Hollow carbon architectures with mesoporous shells via self-sacrificial templating strategy using metal-organic frameworks

Abstract

A self-template method is reported to prepare hollow-structured and ordered mesoporous carbon (HOMC) nanoplates by depositing resol-F127 monomicelles onto the surface of metal-organic-framework nanosheets, followed by hydrothermal reaction and carbonization. From adding FeCl 3 during the hydrothermal reaction, Fe-doped HOMC can be obtained after carbonization, which exhibits higher electrocatalytic activity and efficiency than the commercial Pt/C during the oxygen reduction reaction • Hollow-structured OMC (HOMC) nanosheets are prepared by a self-template strategy. • Fe-doped HOMC is obtained as a result from adding FeCl 3 during assembly process. • The Fe-doped HOMC exhibits outstanding electrocatalytic ORR performance. The rational design and fabrication of ordered mesoporous materials with highly exposed surface area are of great significance to address the fundamental challenges in electrochemistry-related applications by providing more active sites and fast ion/gas diffusion channel. In this work, a self-template method is reported to prepare hollow-structured mesoporous carbon (HOMC) nanoplates by depositing resol-F127 micelles onto the surface of metal–organic-framework (MOF) nanoplates, followed by hydrothermal reaction and carbonization. The parameters influencing the morphology and microstructure of the HOMC materials, i.e. , the MOF-to-resol-F127 ratio and the concentration of resol-F127 micelles, are systematically investigated. Fe-doped HOMC (Fe/HOMC) is obtained after carbonization, as a result from adding FeCl 3 during the hydrothermal reaction. Benefiting from morphological aspects, such as the nanoplate shape, the hollow structure, and mesoporous walls, the Fe/HOMC exhibits higher electrocatalytic activity and efficiency than the commercial Pt/C during oxygen reduction reaction (ORR).

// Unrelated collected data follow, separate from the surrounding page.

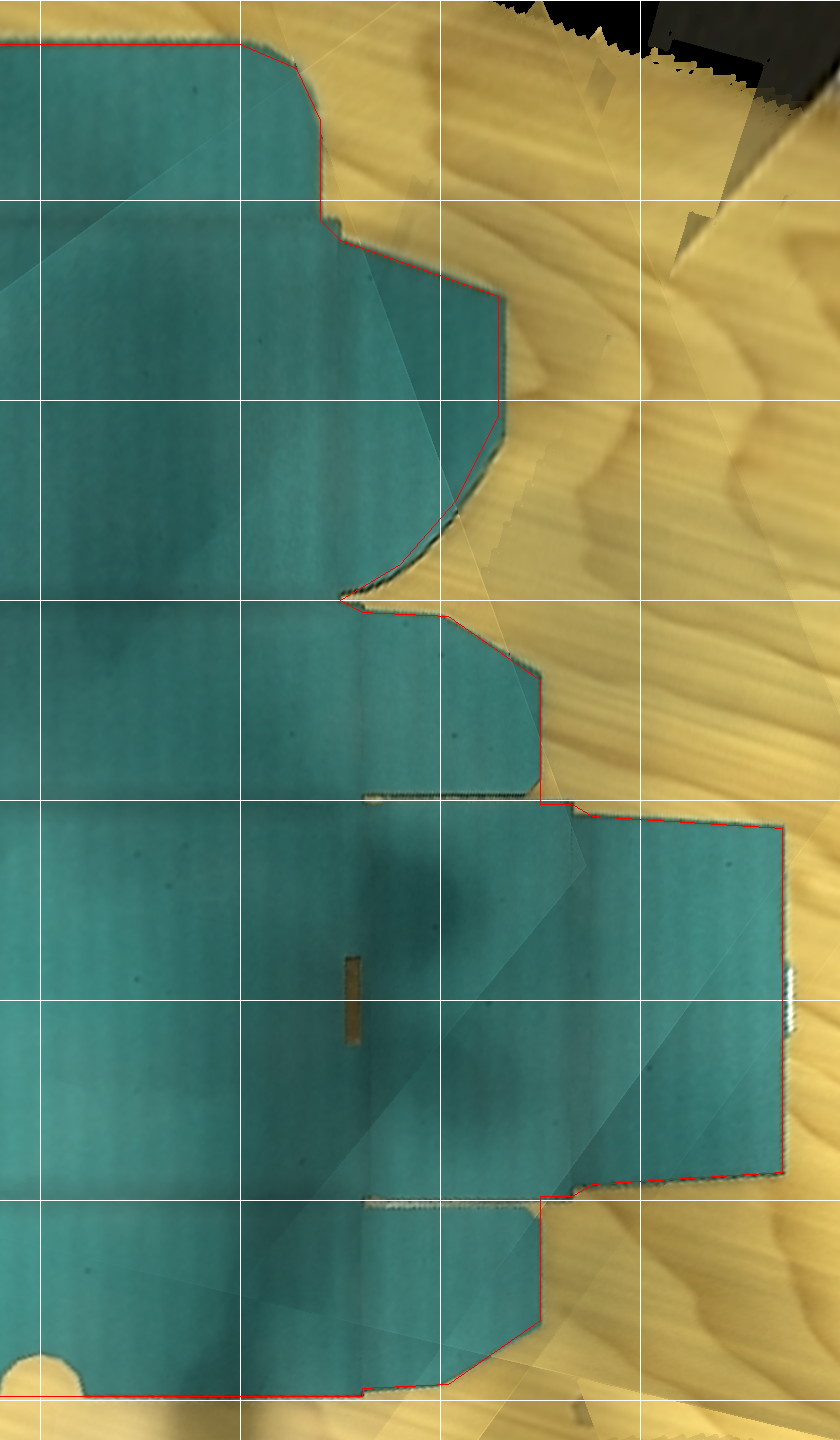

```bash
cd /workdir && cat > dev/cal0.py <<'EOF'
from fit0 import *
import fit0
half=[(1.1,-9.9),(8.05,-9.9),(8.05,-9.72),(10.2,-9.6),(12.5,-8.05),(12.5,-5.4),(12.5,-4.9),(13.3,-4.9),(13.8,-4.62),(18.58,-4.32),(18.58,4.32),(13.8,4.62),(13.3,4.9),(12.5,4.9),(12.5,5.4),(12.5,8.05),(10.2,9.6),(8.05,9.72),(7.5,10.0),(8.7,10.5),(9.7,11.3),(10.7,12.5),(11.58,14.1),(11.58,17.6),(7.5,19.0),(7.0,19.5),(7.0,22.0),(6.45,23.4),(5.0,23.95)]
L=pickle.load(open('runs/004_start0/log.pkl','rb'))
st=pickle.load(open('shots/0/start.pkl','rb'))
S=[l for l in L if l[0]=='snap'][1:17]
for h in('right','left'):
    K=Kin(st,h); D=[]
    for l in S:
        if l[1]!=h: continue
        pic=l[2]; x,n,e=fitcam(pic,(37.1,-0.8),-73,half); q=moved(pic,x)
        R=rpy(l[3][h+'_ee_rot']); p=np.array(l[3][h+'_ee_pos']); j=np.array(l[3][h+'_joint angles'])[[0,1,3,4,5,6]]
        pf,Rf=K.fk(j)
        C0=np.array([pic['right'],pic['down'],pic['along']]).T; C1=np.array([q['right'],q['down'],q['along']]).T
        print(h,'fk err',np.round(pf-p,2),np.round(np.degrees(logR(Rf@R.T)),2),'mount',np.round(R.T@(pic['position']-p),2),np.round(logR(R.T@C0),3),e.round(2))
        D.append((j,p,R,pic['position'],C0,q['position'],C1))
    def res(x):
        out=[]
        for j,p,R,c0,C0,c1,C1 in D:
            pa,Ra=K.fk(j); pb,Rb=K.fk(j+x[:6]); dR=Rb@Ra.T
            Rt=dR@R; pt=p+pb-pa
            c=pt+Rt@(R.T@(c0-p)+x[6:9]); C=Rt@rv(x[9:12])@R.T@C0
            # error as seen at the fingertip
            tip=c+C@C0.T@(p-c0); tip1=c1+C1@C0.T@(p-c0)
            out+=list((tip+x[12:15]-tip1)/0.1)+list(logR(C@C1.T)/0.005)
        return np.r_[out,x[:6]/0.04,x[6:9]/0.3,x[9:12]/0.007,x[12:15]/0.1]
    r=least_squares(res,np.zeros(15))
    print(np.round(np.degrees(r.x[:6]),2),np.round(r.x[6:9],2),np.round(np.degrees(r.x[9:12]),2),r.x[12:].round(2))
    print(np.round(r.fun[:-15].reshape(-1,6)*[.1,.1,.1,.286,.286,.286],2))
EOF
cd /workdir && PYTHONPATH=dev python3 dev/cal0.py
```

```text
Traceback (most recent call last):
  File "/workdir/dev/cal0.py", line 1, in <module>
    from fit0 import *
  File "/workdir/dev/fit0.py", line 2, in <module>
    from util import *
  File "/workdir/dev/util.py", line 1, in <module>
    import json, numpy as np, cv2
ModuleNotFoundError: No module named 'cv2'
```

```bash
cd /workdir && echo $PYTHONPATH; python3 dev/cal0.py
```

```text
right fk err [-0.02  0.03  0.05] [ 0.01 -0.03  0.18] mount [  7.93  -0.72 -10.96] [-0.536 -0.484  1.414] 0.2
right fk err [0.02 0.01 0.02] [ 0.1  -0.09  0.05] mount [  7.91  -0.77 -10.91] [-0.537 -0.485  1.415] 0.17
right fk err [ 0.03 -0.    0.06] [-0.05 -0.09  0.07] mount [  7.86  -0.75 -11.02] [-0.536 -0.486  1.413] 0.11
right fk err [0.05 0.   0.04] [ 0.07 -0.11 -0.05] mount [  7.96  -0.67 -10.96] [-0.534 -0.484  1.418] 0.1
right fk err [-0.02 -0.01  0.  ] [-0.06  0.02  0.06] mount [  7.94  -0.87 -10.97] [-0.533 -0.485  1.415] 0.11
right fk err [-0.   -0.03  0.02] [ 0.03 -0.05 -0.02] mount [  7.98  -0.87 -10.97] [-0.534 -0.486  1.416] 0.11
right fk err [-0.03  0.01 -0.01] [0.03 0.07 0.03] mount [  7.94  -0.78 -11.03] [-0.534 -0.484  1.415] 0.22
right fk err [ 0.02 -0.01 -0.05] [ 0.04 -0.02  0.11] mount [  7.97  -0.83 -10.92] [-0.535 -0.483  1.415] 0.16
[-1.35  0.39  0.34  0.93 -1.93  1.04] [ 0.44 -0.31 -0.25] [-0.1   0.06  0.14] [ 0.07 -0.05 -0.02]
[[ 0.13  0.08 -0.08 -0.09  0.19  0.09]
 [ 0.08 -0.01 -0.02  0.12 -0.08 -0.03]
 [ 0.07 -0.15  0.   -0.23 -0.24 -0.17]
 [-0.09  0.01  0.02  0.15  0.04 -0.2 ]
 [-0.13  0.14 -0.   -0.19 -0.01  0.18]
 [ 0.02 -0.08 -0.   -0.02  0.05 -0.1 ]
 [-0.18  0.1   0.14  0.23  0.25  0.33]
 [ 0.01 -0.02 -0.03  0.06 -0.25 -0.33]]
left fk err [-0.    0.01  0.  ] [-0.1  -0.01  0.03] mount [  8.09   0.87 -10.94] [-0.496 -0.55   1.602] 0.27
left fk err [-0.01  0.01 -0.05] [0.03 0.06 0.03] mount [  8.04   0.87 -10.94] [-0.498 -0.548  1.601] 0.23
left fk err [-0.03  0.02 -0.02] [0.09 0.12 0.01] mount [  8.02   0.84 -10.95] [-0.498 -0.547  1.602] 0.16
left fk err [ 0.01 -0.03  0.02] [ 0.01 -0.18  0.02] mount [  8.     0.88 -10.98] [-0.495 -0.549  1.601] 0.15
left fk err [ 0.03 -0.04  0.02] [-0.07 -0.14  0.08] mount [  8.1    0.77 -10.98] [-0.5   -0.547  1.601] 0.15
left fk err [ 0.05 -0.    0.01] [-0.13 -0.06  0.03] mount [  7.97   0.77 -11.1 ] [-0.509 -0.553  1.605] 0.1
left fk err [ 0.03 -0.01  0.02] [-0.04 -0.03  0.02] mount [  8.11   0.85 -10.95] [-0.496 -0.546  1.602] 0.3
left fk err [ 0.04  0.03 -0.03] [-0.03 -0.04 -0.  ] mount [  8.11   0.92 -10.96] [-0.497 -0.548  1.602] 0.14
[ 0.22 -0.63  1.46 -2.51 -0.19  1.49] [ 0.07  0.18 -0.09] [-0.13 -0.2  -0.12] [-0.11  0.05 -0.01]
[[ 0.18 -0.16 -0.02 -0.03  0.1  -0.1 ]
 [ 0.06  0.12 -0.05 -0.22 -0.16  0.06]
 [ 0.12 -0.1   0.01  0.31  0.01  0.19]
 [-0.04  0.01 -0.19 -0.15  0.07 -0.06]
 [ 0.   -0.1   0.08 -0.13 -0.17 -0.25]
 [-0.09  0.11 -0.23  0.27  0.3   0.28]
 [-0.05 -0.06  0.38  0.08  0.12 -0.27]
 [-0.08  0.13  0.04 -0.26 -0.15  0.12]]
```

In addition, when compared to traditional Pt/C benchmark, the Fe/HOMC shows a superior durability and tolerance to methanol poisoning while operating for ORR. The assembled Zn-air battery possesses high power densities with excellent cycling stability. The strategy proposed here can provide a new avenue for the design of ordered mesoporous materials with hollow structure for a wide variety of applications.